I set my phone down, smiling to myself.

“Looks like we’ve got our girl back, Honey.”

The kitten purred, laying her chin right on the edge of my head. Probably relieved that her mom was home.

Chapter Sixty

Aurora / Joshua

Aurora

The elevator doors slid open, and there he was: Alex. Tall. Stoic. Hands shoved in his pockets, like always, the definition of unreadable.

He glanced down, eyes flicking over me. “Where you heading, little one?”

Little one?

I blinked. Okay, fair. He was six foot four, built like someone who could bench-press a small car, and I was… very much not.

Still, the nickname caught me off guard enough that I mumbled, “Up.”

He didn’t comment, just nodded once and stepped aside as I pressed the button for Joshua’s floor. The elevator hummed as it moved up, silence stretching between us, but it wasn’t uncomfortable. Not really. Alex had that quiet kind of energy, heavy but calm.

When the doors opened, we both stepped out at the same time.

“Oh,” I said softly. “You’re—”

“Yeah,” he said. “Visiting Lockhart.”

Right. Of course. Who else?I should’ve known the moment I saw him.

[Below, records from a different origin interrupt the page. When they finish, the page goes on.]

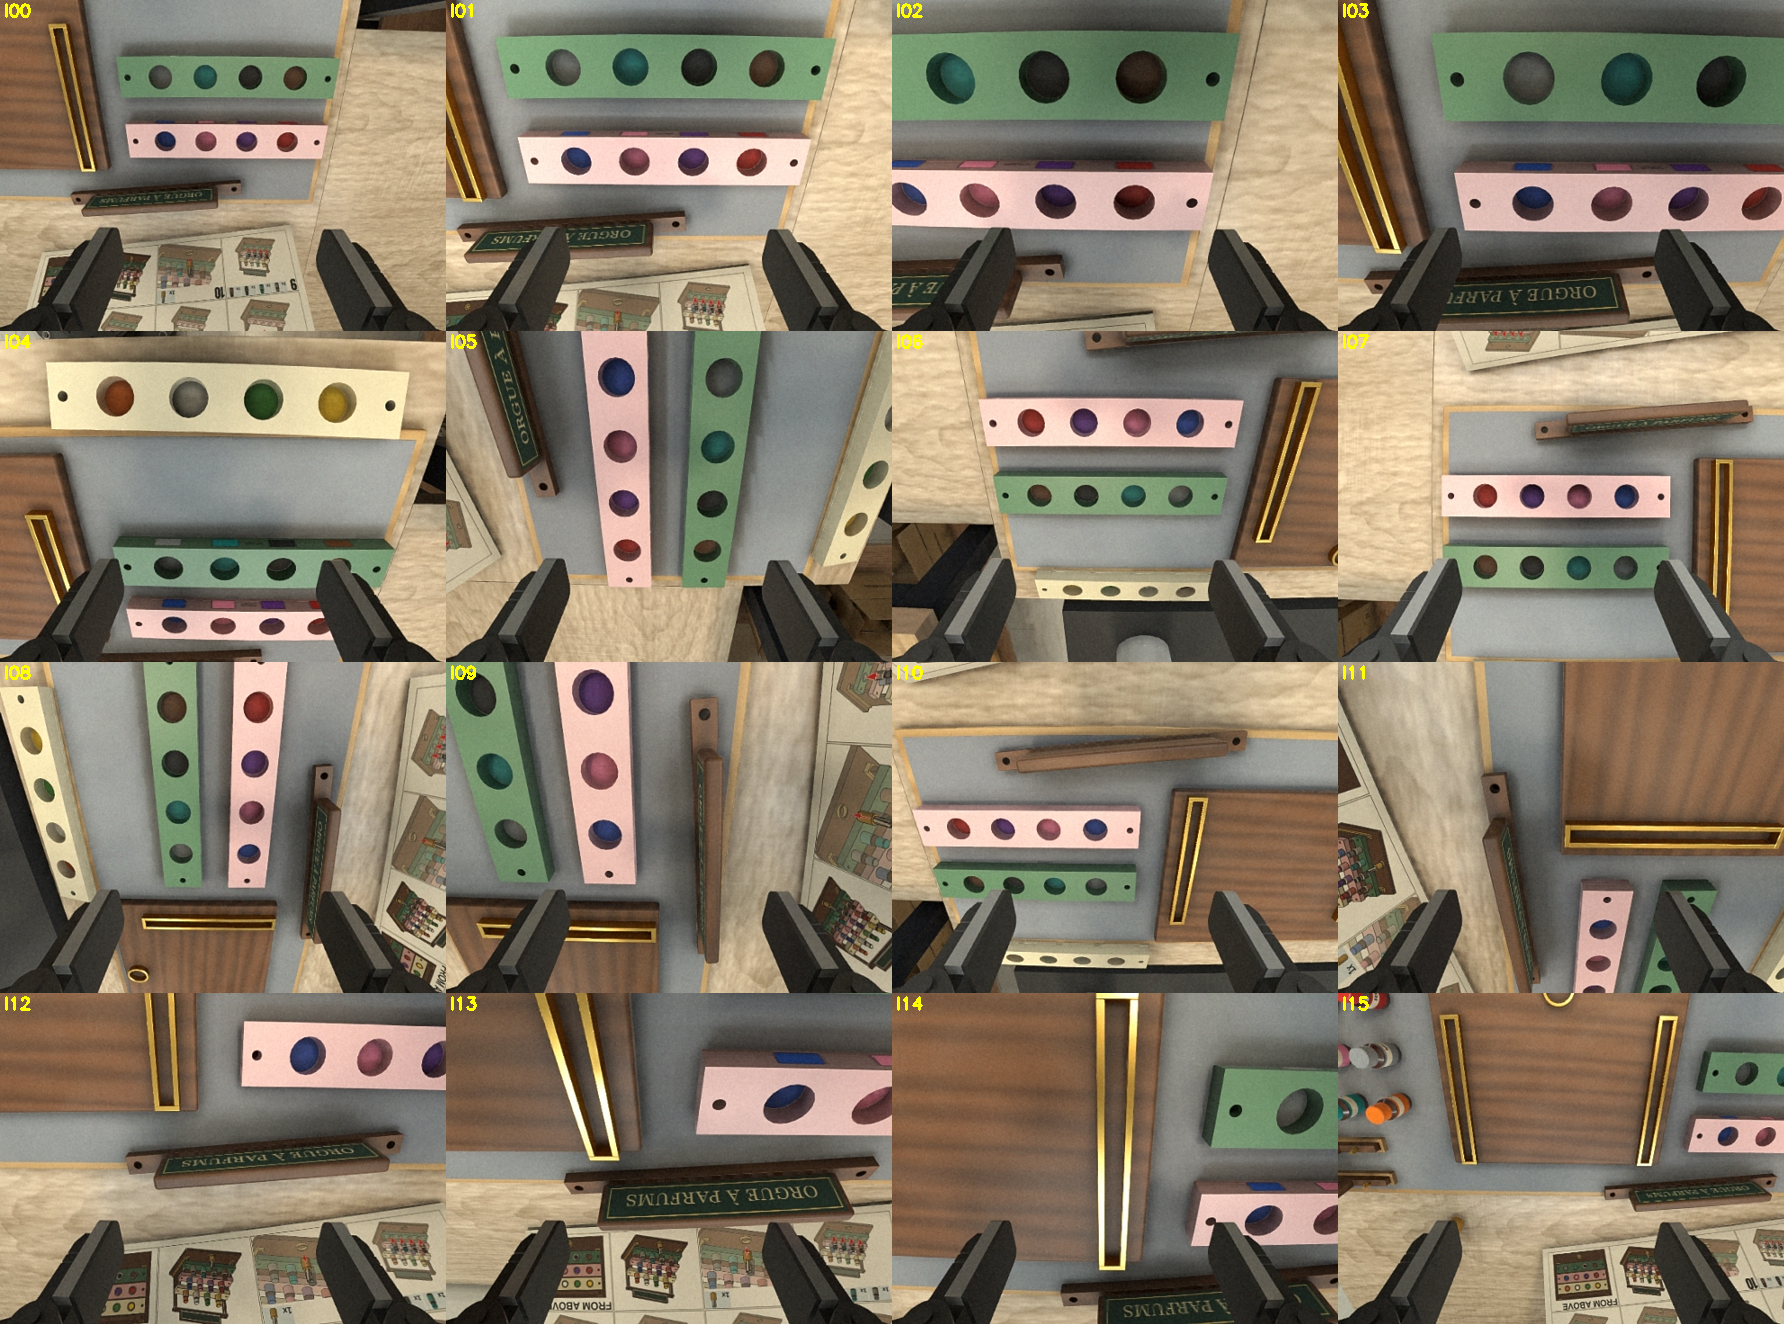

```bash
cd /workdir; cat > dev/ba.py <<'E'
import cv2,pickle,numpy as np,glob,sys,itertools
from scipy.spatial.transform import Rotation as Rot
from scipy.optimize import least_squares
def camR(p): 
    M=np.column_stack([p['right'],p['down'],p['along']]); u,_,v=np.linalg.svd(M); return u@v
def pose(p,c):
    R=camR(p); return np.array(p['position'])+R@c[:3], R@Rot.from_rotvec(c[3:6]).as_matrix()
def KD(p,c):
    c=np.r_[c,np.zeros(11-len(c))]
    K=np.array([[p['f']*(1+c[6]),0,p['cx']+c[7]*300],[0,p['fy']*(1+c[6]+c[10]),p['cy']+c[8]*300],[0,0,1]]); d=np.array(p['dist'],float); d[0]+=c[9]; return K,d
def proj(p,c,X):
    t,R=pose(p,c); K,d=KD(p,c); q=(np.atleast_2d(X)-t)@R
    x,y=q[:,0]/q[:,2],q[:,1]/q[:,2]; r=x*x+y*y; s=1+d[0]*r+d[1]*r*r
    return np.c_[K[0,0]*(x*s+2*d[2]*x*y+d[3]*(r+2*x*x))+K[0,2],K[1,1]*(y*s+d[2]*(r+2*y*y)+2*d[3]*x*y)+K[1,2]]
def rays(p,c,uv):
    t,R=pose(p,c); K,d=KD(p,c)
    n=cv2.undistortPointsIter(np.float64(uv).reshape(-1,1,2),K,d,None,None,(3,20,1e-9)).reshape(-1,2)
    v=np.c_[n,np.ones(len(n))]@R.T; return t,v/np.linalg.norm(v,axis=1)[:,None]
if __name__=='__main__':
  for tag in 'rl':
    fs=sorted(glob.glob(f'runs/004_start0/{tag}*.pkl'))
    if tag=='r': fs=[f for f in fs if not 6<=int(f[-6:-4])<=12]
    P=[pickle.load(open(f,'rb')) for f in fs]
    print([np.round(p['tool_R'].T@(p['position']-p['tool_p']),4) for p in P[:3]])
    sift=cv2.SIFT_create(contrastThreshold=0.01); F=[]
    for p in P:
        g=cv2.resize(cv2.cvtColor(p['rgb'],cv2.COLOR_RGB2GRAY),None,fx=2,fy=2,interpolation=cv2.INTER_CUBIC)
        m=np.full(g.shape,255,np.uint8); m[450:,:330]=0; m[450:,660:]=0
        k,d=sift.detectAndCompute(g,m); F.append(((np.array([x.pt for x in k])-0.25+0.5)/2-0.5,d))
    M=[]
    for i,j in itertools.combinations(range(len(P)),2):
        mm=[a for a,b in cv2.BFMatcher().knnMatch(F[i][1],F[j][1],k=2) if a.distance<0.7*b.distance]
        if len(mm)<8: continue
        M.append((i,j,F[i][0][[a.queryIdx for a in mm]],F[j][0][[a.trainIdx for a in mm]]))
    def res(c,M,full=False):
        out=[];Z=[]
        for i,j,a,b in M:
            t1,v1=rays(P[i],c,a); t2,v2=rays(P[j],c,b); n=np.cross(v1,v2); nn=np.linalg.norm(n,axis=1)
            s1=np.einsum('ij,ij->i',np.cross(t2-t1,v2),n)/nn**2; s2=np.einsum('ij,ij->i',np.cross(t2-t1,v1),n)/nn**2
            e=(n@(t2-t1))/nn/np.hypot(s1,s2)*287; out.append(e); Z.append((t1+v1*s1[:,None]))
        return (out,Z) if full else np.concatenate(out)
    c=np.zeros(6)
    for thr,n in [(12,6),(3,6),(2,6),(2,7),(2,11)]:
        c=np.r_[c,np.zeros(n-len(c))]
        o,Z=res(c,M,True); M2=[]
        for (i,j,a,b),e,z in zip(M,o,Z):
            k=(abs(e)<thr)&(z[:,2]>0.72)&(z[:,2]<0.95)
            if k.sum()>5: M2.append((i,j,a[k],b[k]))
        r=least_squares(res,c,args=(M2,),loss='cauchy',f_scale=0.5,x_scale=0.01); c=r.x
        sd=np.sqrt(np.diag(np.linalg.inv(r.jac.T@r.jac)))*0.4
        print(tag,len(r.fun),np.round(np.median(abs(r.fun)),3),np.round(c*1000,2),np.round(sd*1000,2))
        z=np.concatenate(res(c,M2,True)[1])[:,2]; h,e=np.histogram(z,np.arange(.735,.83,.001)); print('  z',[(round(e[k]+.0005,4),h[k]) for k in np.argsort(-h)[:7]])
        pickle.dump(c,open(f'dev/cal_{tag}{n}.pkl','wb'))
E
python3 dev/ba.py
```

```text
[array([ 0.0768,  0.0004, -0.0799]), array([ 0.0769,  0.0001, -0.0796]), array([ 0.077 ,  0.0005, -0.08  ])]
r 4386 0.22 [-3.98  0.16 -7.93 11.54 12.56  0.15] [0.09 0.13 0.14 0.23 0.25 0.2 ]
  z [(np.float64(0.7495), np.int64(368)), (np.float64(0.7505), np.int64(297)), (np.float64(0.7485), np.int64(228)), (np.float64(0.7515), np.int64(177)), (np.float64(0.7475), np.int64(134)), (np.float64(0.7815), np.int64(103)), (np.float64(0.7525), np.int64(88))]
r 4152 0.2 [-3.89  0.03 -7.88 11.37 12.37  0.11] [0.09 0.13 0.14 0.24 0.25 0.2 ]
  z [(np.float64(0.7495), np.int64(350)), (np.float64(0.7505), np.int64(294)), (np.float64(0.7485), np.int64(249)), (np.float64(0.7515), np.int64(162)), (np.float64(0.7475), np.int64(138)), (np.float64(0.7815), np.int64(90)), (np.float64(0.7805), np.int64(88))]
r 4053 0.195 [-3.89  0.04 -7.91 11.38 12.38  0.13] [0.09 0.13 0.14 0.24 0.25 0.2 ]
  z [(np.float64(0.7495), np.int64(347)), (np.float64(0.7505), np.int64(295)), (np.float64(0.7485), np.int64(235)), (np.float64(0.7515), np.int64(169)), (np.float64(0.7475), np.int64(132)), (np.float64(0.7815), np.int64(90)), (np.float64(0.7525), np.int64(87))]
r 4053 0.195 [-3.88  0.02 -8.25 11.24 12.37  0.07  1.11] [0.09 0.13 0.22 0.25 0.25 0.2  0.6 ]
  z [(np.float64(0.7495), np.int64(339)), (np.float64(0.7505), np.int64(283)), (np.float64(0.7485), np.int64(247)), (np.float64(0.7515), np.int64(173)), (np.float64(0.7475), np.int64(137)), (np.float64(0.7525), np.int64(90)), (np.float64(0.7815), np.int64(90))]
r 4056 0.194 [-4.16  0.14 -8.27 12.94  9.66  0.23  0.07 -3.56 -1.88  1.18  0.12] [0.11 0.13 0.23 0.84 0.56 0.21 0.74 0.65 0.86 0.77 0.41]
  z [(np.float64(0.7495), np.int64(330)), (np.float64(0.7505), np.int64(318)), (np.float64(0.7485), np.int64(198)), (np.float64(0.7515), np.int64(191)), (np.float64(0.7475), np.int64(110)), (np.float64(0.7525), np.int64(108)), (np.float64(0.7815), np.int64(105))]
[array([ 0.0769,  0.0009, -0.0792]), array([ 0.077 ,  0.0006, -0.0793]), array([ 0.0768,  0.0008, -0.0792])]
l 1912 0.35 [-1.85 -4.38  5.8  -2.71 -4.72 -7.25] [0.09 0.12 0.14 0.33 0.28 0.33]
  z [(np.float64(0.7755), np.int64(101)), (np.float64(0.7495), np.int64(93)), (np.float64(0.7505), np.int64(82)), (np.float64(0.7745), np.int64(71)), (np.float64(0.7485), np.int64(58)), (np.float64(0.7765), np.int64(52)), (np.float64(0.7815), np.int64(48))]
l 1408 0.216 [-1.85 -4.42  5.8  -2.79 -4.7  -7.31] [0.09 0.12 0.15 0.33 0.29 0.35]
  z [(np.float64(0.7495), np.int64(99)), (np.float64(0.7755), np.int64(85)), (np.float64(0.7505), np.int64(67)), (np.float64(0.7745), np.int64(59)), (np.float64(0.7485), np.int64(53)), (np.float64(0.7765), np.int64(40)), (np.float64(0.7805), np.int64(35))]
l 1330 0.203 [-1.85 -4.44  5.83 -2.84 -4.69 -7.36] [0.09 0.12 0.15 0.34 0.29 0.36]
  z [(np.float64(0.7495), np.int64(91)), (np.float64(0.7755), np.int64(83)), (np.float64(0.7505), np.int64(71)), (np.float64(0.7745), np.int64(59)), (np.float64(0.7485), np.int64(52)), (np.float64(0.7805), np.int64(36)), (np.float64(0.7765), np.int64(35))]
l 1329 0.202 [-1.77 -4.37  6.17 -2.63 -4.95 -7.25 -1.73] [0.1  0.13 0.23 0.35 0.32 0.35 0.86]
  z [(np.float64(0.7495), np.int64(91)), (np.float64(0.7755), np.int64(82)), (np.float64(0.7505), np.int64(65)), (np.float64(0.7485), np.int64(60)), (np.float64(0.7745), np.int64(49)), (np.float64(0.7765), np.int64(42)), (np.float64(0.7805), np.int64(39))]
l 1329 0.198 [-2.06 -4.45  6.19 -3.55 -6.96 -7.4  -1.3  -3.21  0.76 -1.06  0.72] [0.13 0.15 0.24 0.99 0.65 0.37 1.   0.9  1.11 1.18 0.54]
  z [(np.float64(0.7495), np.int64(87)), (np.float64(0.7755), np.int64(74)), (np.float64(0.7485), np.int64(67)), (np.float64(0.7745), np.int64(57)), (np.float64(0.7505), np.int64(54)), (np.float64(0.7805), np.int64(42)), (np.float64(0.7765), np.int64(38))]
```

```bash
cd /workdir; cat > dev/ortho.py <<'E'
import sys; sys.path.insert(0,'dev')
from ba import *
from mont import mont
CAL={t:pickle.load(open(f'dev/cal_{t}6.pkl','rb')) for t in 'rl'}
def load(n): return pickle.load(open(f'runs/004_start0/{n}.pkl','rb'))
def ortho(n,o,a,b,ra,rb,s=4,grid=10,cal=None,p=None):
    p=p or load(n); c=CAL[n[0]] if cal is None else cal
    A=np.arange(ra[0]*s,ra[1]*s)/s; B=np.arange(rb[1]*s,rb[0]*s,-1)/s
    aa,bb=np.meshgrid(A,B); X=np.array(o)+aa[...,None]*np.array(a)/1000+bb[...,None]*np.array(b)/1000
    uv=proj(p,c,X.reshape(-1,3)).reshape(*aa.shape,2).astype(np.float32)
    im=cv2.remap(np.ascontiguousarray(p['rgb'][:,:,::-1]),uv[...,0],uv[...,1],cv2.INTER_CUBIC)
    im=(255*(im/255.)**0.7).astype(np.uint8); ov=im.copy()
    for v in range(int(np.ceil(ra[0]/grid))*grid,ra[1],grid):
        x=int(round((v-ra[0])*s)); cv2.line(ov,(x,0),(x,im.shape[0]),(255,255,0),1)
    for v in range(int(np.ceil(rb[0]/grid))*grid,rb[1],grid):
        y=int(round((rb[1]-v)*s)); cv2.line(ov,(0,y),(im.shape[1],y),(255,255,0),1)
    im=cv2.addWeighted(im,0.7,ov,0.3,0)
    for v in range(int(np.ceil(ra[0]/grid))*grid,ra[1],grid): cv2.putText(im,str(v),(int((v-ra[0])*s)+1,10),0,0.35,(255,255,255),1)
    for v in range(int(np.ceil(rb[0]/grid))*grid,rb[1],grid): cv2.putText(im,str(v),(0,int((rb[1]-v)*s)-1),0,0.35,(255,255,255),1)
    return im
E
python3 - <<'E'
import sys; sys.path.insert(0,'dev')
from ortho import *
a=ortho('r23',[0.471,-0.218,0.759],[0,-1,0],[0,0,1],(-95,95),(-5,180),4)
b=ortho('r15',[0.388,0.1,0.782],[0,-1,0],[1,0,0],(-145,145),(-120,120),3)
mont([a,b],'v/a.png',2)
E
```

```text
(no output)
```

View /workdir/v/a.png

“You gonna try to talk to him today? I can leave,” he said, voice lower than usual.

My cheeks warmed. “I—uh—I already did that yesterday.”

His brow lifted just a little. “That so?”

I nodded, clutching my bag tighter.

He studied me for a beat, as if he were piecing together a puzzle. He exhaled. “You didn’t talk on his bed, did you?”

My head snapped up. “No! On the couch!”

“Talked?” he pressed, leaning slightly against the wall with that oddly protective look on his face.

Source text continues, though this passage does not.